John Kostyack, Executive Director of the National Whistleblower Center, praised the decision:

“The EU Directive on whistleblowing is a major step in the right direction.  The European Union, for the first time, has formally acknowledged the importance of protecting whistleblowers in their work against corruption.  It is now up to the various members of the EU to implement the Directive and ensure that whistleblowers are incentivized and protected.  Europe still has a long way to go, but important progress was made.”

European Commission Vice President Frans Timmermans said, “This will help tackle fraud, corruption, corporate tax avoidance and damage to people’s health and the environment.”

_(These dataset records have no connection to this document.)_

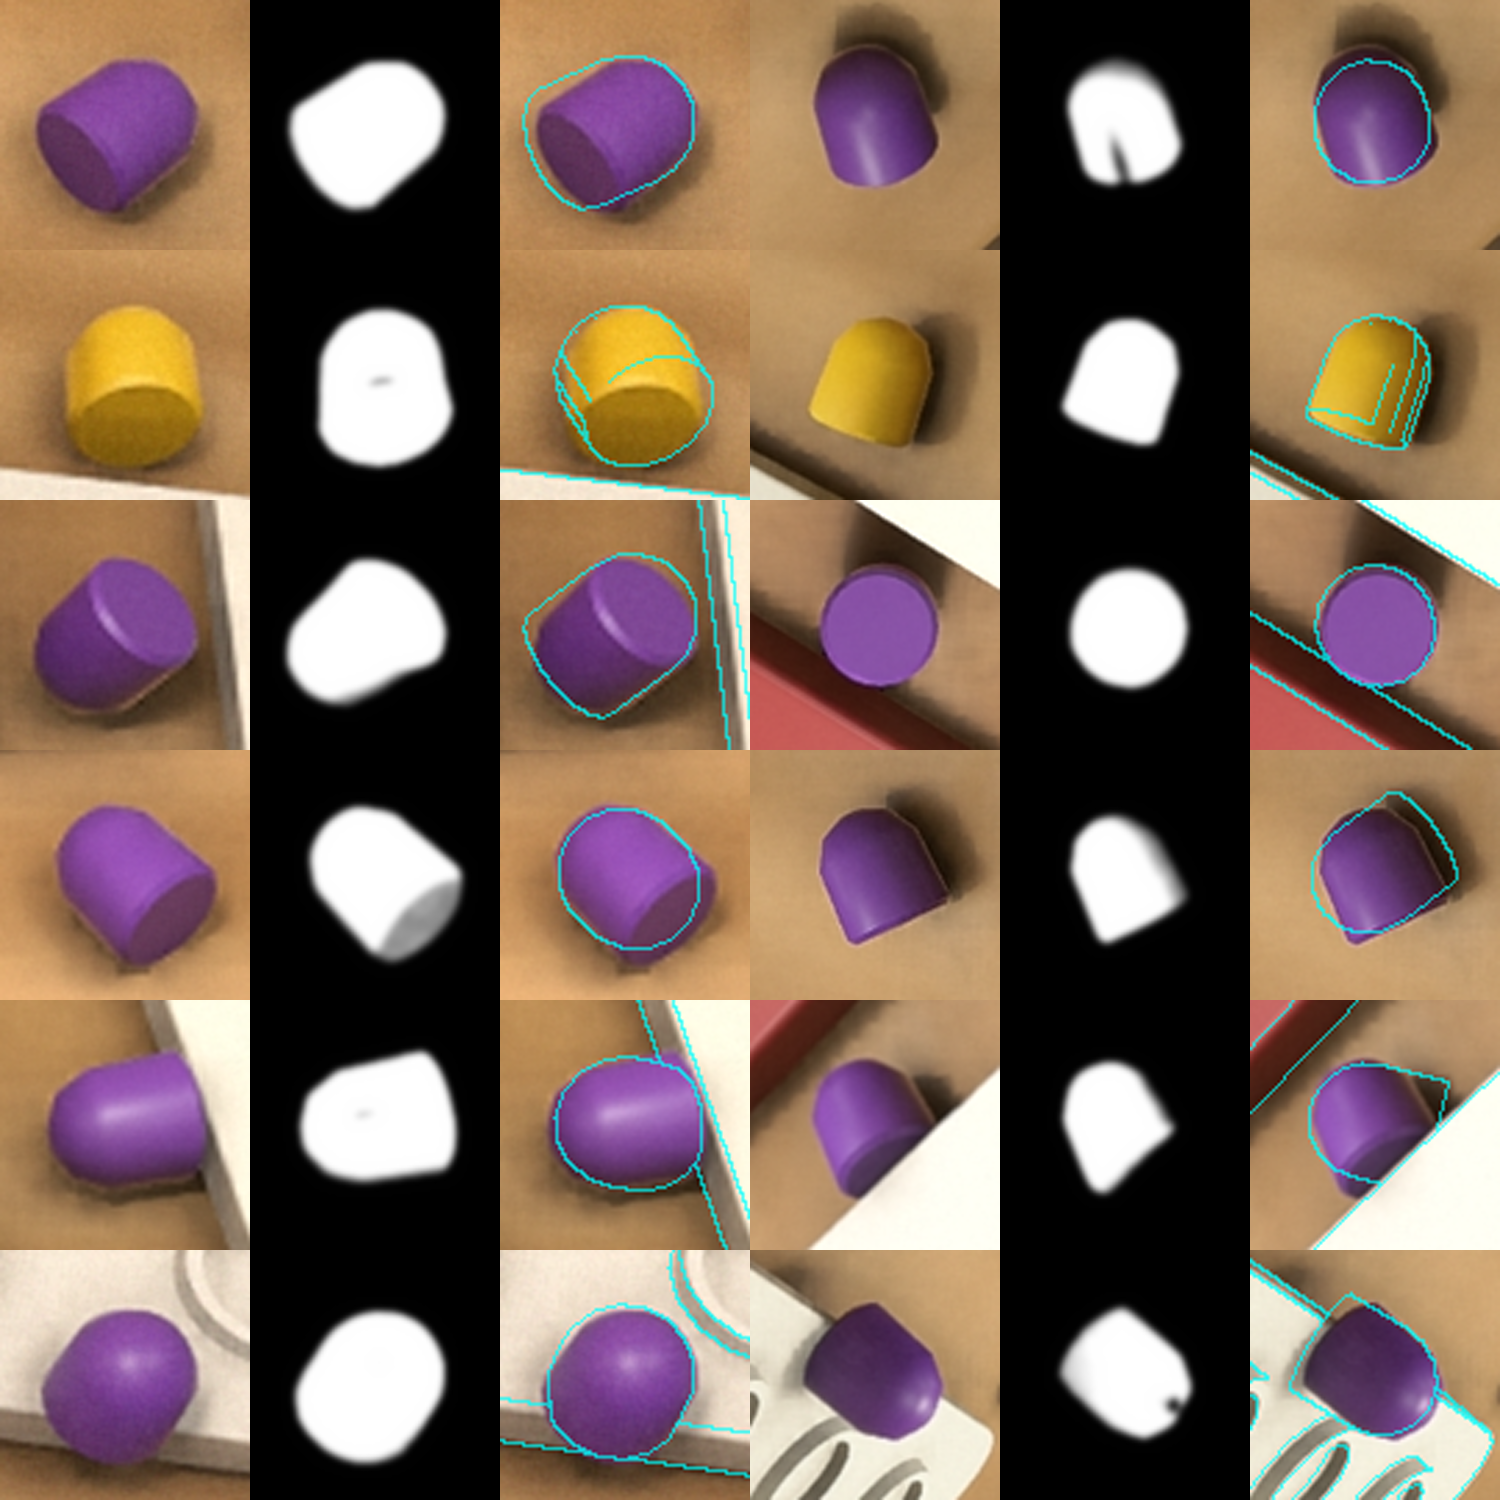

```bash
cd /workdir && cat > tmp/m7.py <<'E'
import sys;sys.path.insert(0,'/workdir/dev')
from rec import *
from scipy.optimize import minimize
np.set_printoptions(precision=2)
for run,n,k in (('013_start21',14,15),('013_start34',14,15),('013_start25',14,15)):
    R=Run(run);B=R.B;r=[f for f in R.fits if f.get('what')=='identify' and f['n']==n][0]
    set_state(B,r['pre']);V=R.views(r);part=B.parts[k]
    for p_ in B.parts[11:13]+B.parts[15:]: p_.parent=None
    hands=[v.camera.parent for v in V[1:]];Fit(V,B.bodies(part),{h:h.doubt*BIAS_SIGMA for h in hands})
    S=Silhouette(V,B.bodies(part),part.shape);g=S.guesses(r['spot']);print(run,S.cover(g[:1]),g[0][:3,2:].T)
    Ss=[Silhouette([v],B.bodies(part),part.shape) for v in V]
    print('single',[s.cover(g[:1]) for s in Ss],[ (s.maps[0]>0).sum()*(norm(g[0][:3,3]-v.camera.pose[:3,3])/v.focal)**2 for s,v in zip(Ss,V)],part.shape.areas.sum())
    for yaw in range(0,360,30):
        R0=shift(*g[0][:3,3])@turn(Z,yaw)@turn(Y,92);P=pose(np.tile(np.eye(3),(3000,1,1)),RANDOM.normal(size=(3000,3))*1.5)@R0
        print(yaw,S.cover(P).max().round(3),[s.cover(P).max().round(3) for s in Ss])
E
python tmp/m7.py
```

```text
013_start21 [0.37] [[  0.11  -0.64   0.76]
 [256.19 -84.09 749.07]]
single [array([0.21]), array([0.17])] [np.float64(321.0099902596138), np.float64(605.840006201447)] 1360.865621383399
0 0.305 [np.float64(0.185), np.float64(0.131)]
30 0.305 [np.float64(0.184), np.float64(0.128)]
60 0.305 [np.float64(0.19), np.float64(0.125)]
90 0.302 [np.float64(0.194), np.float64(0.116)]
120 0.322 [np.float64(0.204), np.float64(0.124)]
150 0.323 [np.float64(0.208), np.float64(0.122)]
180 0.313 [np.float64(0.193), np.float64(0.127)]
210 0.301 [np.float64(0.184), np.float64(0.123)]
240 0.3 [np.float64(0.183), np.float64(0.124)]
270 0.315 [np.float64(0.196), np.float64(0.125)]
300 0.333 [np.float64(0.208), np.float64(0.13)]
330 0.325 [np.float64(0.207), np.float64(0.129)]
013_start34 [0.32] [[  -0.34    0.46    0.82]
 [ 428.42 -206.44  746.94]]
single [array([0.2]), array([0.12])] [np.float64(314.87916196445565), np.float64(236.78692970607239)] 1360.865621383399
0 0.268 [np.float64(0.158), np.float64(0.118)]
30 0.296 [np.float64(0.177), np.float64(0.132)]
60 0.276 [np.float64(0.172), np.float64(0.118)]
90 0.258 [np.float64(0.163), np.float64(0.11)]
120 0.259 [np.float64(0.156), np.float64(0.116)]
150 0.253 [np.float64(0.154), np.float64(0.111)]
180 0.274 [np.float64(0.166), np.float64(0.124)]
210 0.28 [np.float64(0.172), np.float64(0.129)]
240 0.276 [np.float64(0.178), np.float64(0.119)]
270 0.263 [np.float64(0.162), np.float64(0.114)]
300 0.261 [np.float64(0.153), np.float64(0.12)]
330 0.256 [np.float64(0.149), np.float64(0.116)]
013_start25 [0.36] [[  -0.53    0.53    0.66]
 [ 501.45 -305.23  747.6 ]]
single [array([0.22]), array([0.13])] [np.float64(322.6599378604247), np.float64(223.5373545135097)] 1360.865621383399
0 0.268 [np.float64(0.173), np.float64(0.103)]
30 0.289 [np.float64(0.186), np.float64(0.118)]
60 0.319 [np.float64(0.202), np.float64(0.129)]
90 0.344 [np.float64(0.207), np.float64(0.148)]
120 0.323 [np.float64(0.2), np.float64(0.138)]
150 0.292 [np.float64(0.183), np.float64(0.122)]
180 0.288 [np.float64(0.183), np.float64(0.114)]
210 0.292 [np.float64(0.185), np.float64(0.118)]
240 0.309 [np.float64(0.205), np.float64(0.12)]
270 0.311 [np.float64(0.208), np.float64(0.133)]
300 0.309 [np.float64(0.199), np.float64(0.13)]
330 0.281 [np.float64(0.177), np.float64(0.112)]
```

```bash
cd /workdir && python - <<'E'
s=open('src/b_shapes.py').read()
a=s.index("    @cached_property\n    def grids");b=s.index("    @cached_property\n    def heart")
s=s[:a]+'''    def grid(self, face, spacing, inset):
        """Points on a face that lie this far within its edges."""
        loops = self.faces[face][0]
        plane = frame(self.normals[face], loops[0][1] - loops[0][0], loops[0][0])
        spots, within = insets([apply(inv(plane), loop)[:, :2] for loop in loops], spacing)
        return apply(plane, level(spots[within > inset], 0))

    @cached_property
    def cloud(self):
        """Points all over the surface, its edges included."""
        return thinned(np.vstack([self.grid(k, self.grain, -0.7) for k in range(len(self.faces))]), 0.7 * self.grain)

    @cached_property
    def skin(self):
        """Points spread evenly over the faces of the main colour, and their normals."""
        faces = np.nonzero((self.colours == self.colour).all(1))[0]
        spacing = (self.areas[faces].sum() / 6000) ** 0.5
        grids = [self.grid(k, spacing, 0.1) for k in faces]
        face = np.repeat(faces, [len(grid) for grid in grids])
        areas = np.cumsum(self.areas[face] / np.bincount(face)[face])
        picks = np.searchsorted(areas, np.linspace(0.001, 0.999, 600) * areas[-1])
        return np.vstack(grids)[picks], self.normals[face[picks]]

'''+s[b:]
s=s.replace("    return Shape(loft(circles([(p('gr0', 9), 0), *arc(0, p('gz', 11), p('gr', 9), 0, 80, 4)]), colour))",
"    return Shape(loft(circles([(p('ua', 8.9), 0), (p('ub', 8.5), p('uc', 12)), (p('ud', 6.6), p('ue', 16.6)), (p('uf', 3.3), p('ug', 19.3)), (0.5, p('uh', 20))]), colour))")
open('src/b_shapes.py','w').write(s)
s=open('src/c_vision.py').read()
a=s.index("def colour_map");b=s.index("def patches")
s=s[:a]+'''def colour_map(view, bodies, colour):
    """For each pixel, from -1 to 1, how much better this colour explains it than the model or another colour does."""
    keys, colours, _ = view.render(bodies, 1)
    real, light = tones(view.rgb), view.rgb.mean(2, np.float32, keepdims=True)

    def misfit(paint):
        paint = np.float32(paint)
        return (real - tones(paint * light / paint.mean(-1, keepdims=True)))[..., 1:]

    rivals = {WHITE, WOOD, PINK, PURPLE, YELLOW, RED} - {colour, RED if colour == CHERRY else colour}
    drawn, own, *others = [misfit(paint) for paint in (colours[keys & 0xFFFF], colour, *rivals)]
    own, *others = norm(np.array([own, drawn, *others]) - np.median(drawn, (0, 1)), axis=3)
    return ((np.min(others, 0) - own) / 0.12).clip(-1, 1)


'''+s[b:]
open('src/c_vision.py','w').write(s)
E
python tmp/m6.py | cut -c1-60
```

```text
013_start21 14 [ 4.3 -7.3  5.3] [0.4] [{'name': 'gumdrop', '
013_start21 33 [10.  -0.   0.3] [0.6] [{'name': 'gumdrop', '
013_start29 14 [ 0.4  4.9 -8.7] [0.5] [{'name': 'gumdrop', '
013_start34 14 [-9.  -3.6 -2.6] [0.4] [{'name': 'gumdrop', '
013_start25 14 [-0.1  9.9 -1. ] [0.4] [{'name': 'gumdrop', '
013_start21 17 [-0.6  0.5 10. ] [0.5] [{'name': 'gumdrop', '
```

A key feature of the directive is its protection of whistleblowers from retaliation by employers, such as termination or demotion.  Whistleblowers are encouraged to make confidential reports to law enforcement authorities, and if the initial report does not receive “appropriate” action, or if they believe there is imminent danger to the public, or if there’s a risk of retaliation, they may make a public disclosure and still enjoy protections against retaliation..

The directive was proposed last year following the public outcry over “Panama Papers” and other tax avoidance schemes. But initial drafts would have led to completely ineffective protections, requiring whistleblowers to report internally and thus forcing the sharing of incriminating information with those perpetrating crimes. The National Whistleblower Center (“NWC”) advocated against this provision, highlighting how this would be a poison pill and could ruin the lives and livelihoods of whistleblowers in Europe.

In two letters addressed to the Presidents of the European Parliament and the European Commission, the NWC  explained the grave risks that come with internal reporting requirements. The NWC argued that type of language “undermines the rule of law, violates international anti-corruption conventions, [and] violates U.S. securities laws applicable to numerous European companies.”

A critical step in the NWC’s advocacy took place last November when Stephen M. Kohn, then Executive Director and now Chairman of the Board, testified before the European Parliament. Among other things, Kohn’s testimony exposed efforts to create a loophole for those committing tax law violations. NWC also joined a coalition of 80 international organizations calling for the European Council and the Member States to remove the mandatory internal reporting regime.

Fortunately, the final directive contains no tax loophole and ensures  that whistleblowers are permitted to report wrongdoing to outside authorities. Earlier this month, the European Parliament spokesperson responded to the National Whistleblower Center directly, assuring that whistleblowers would indeed be protected.